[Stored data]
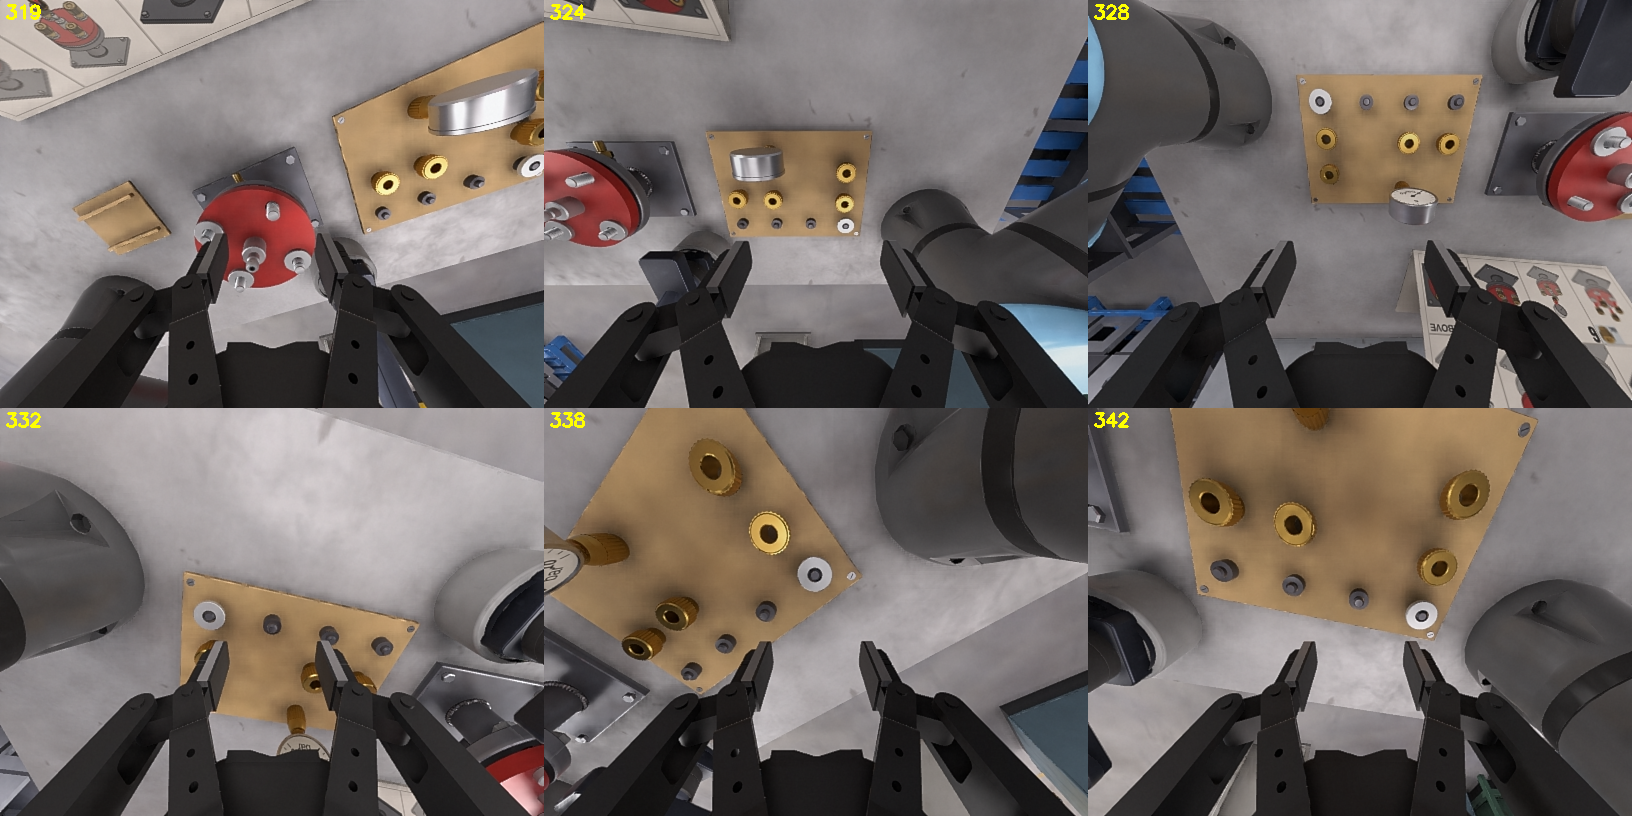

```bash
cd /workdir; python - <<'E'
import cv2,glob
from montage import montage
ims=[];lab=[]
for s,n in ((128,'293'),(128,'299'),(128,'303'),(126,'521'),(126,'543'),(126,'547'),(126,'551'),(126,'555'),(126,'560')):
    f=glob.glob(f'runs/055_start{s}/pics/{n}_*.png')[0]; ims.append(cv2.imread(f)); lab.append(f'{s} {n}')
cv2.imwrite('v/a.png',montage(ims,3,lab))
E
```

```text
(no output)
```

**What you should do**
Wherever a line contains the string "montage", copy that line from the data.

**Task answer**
from montage import montage
cv2.imwrite('v/a.png',montage(ims,3,lab))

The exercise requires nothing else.